E, para fechar essa crônica, dois reencontros gastronômicos que surgiram de descobertas. Há dois dias, jantamos em um pequeno restaurante em Cacilhas. Depois de comermos um espeto de tamboril com camarão, resolvi pedir uma sobremesa. No cardápio, entre as opções, vi um doce de nome desconhecido para mim: farófias.  Busquei, mais uma vez, na Internet. Descobri que é a mesma coisa que na minha infância eu adorava. Sobremesa que chamávamos espumas flutuantes. E, no dia seguinte, em Lisboa, na Pastéis de Belém, vi no cardápio uma bebida com o nome groselha. Perguntei ao garçom se era o xarope de groselha. Ele confirmou informando que era servido com gelo e água, com ou sem gás. Nunca havia tomado groselha misturada a água com gás. Foi o que pedi. Muito bom! Descobertas e reencontros na minha viagem por Portugal.

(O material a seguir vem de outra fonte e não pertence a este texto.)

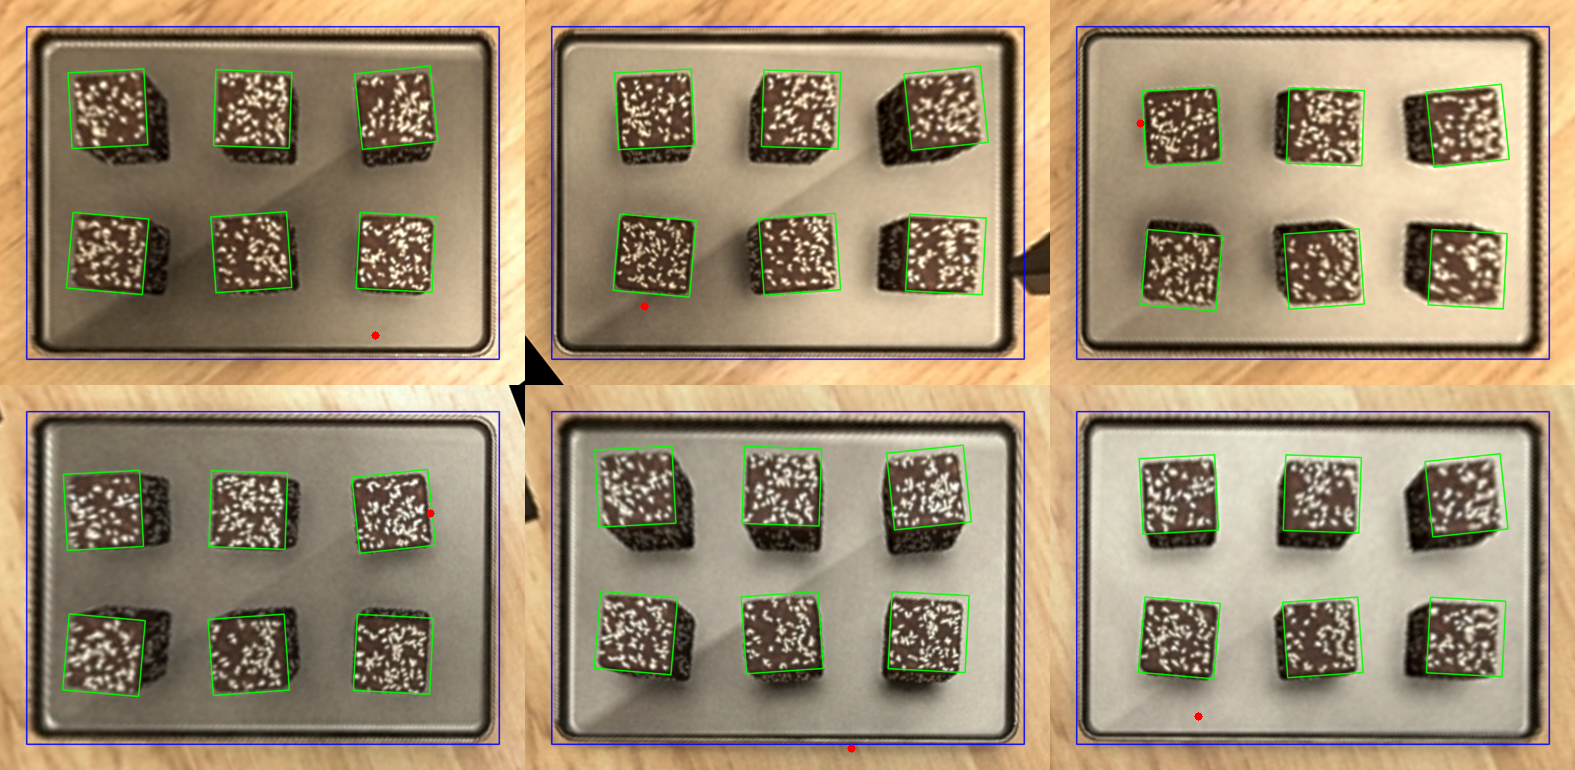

Por fim, no meio da tarde, após o almoço em casa, decidi vir ao Quiosquices, um quiosque no centro do Largo 5 de Outubro em Almada. A dois minutos de onde estamos hospedados. Vim com a ideia de pedir uma groselha com gelo e água com gás. A atendente ficou surpresa. Não servem assim a groselha desse lado do Rio Tejo. Ela deu duas opções: a groselha com pedras de gelo ou o tango. Perguntei o que era. Ela brincou é uma dança! Mas é também um imperial com groselha. Lembra do imperial da primeira crônica portuguesa? Pois é, ele de novo. Uma descoberta recente.
Pedi o tango, sentei-me à sombra em uma das mesas do Quiosquices, e me pus a escrever esta crônica. Logo mais vou dançar outro tango!